The local employees' health care costs are crushing towns across Massachusetts. It is affecting property taxes, schools and jobs. As I understand it, the town, city and county workers' unions were given the opportunity to come into the state employees' insurance system, but most declined because of higher co-pays. With this law, they are being forced to sign up.

My feeling is that, if we did have a huge number of subscribers to one system, there would be the clout to crack down on some of the insurers and hospitals. And, perhaps, and I know Gov. Patrick has said he would favor this, the ability of the self-employed, under-employed and others without company sponsored insurance plans to sign on as well. In other words, a public option.

I agree that Patrick's happy talk about Mass. health care is ridiculously inaccurate. Without any control over or an alternative to private insurance companies, there is nothing to stop the bleeding of money into insurance companies and large hospitals.
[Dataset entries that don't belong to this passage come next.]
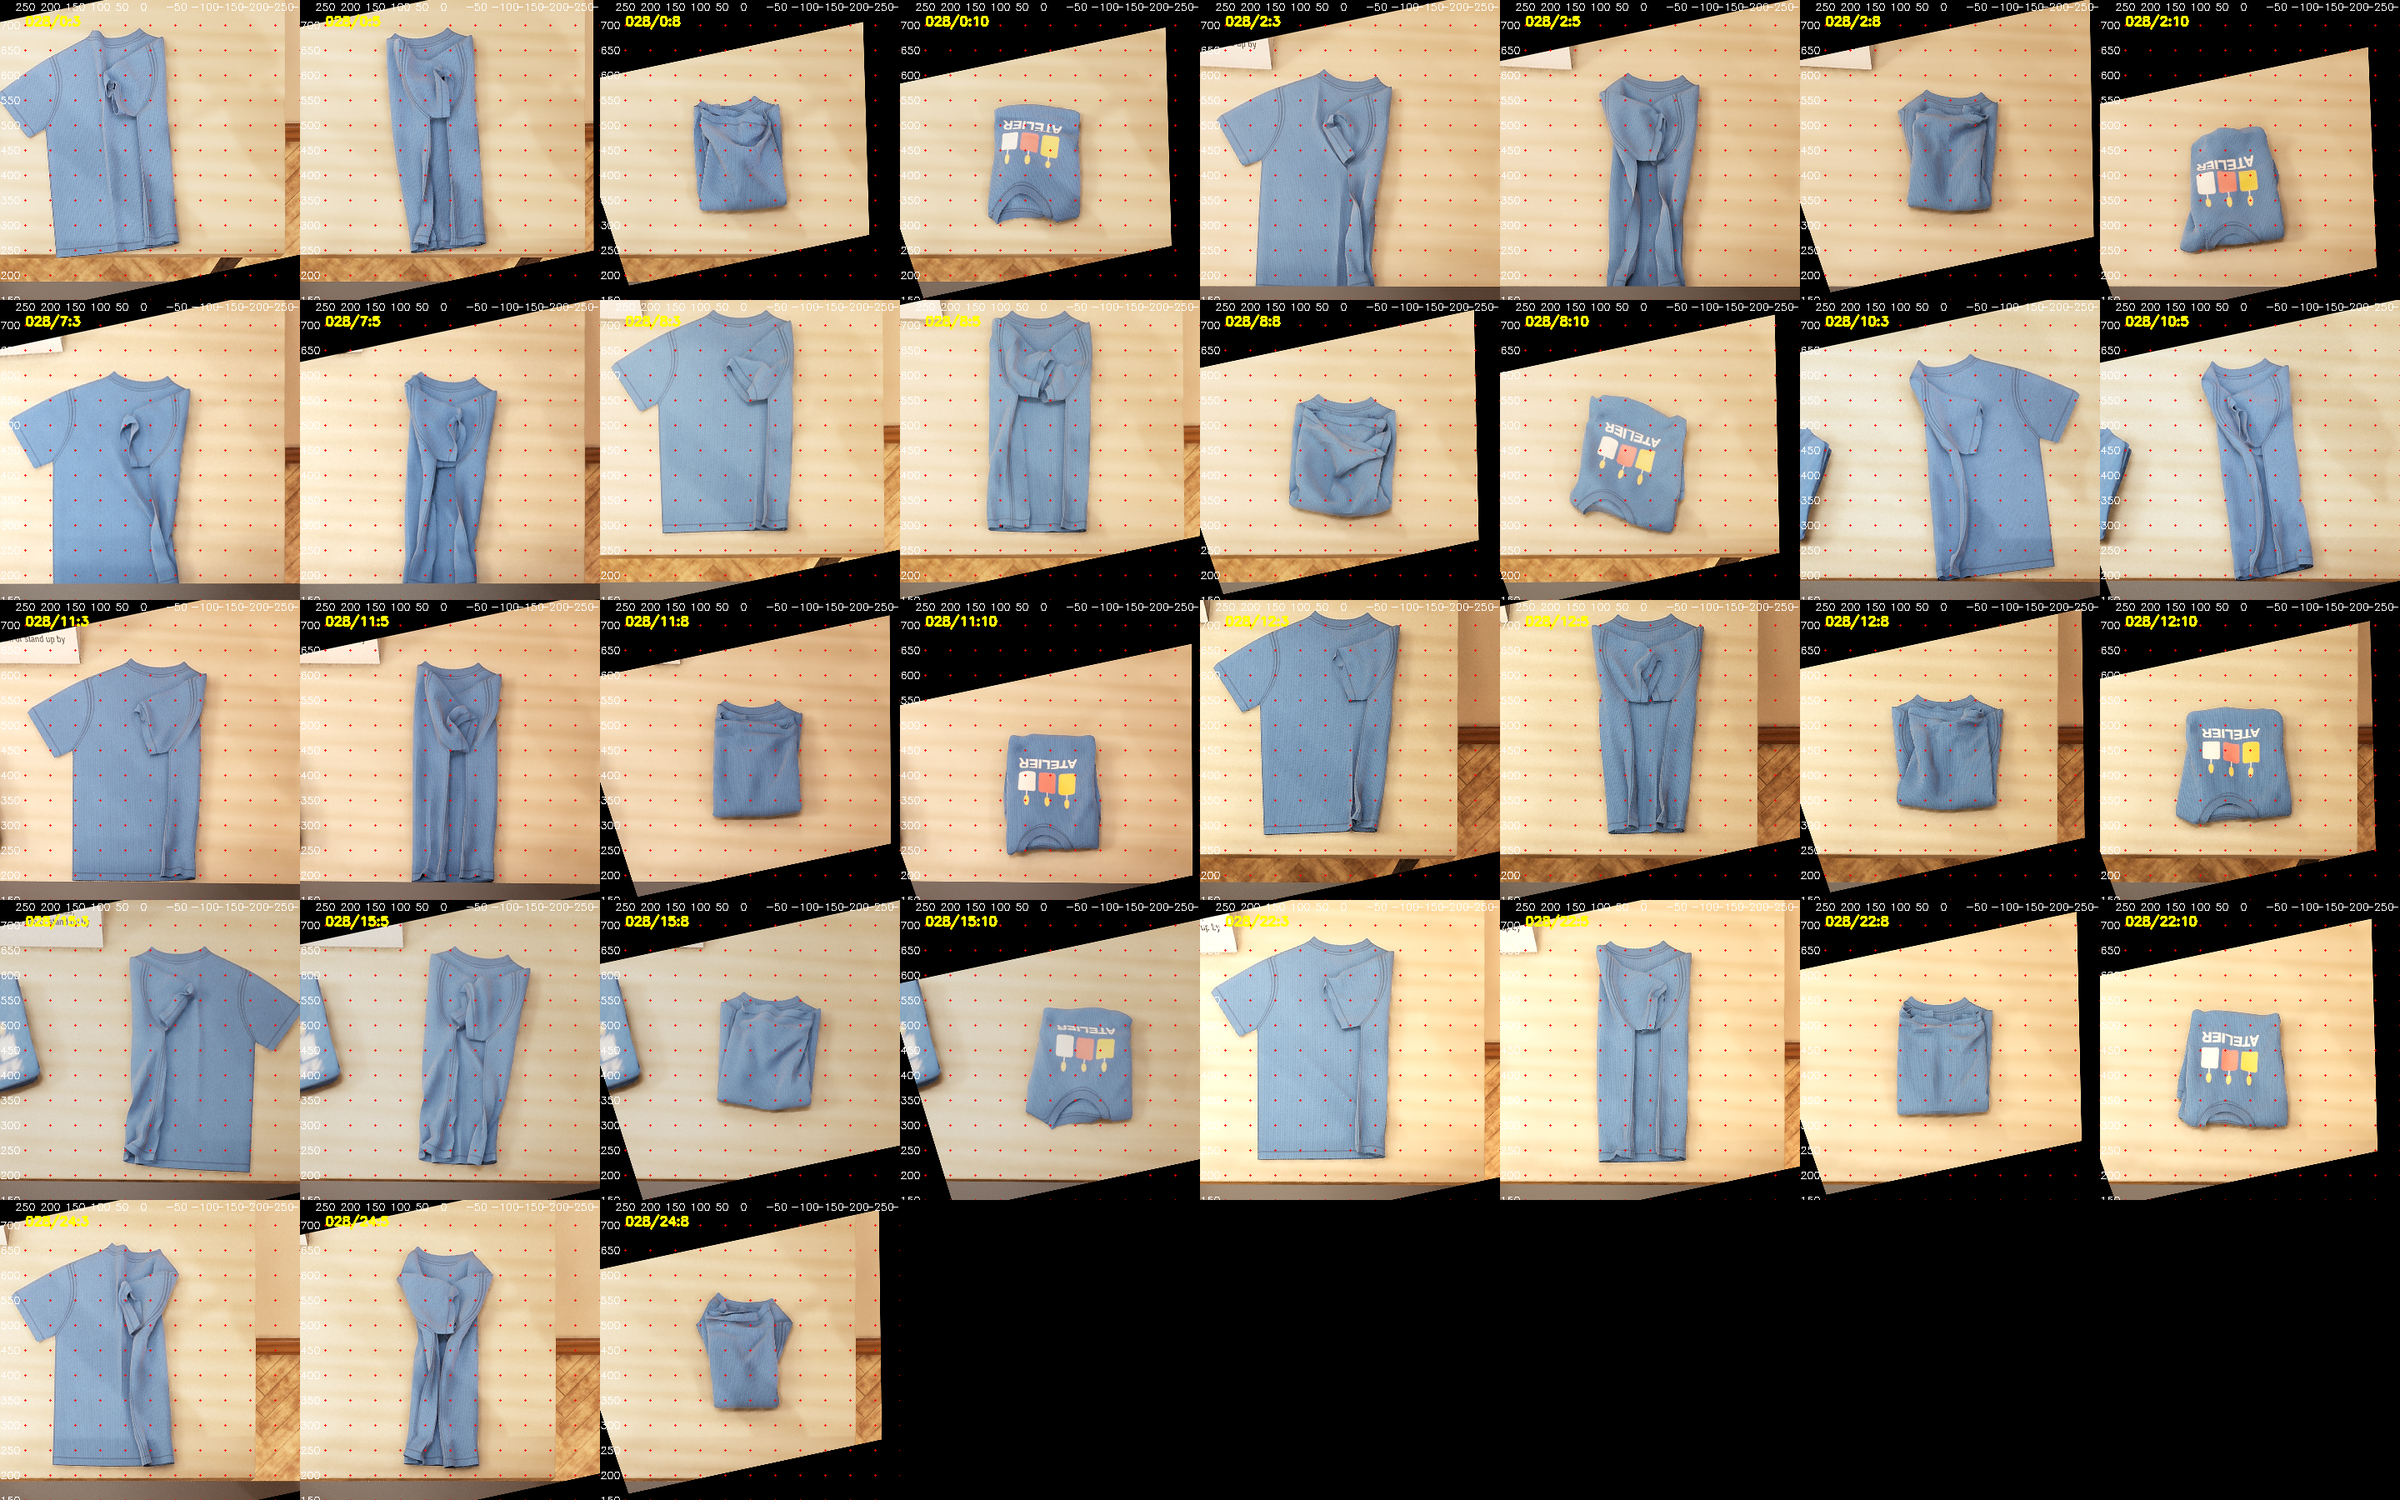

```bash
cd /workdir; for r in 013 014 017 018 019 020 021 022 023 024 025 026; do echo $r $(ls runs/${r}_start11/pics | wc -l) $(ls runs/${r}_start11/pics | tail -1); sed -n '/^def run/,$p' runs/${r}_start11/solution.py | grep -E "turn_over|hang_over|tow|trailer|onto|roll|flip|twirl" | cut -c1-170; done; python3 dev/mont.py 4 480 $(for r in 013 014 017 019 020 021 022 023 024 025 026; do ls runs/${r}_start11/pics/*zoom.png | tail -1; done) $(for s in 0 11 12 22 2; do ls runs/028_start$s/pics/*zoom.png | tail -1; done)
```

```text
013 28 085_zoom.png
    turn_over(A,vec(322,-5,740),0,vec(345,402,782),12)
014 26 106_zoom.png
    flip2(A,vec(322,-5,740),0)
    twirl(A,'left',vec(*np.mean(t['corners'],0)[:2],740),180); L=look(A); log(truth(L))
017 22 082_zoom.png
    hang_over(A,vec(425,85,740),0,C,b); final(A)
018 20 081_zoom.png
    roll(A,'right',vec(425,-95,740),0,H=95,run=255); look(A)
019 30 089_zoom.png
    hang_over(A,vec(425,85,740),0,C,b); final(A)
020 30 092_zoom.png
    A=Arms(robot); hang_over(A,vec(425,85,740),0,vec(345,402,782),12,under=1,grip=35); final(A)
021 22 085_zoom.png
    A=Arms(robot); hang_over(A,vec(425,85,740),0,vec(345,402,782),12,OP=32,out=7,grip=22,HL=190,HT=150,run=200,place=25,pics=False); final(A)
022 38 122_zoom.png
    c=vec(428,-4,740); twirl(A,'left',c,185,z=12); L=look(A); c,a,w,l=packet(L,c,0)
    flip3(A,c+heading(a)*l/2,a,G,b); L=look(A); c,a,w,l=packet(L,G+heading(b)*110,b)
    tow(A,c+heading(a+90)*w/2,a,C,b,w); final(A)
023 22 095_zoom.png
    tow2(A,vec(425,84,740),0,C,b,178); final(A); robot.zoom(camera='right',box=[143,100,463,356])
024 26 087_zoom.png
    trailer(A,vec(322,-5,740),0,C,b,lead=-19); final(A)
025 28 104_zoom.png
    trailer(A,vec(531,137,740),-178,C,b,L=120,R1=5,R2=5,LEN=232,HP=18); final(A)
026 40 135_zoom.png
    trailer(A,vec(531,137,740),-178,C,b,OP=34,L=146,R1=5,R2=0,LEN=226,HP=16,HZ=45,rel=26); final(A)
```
Here is at statement from a former town selectman on a Democratic message board on the So. Shore that may shine some light on what the towns are going through.

As a former Selectmen, I can tell you that the unions' protestations ring hollow. I have seen how they will sacrifice jobs (for their young members) to protect benefits (for the entrenched members). The reason so few towns joined the GIC in the recent voluntary effort was that 75% of union members had to agree. Of course, they did not. So the ad professes the unions will "bargain". They haven't to date and they won't. It is unfortunate that because this country won't attack the true cause of health care costs we must have this fight, but the present system is unsustainable and the unions need to see it. Jobs for members over benefits better than anyone else has!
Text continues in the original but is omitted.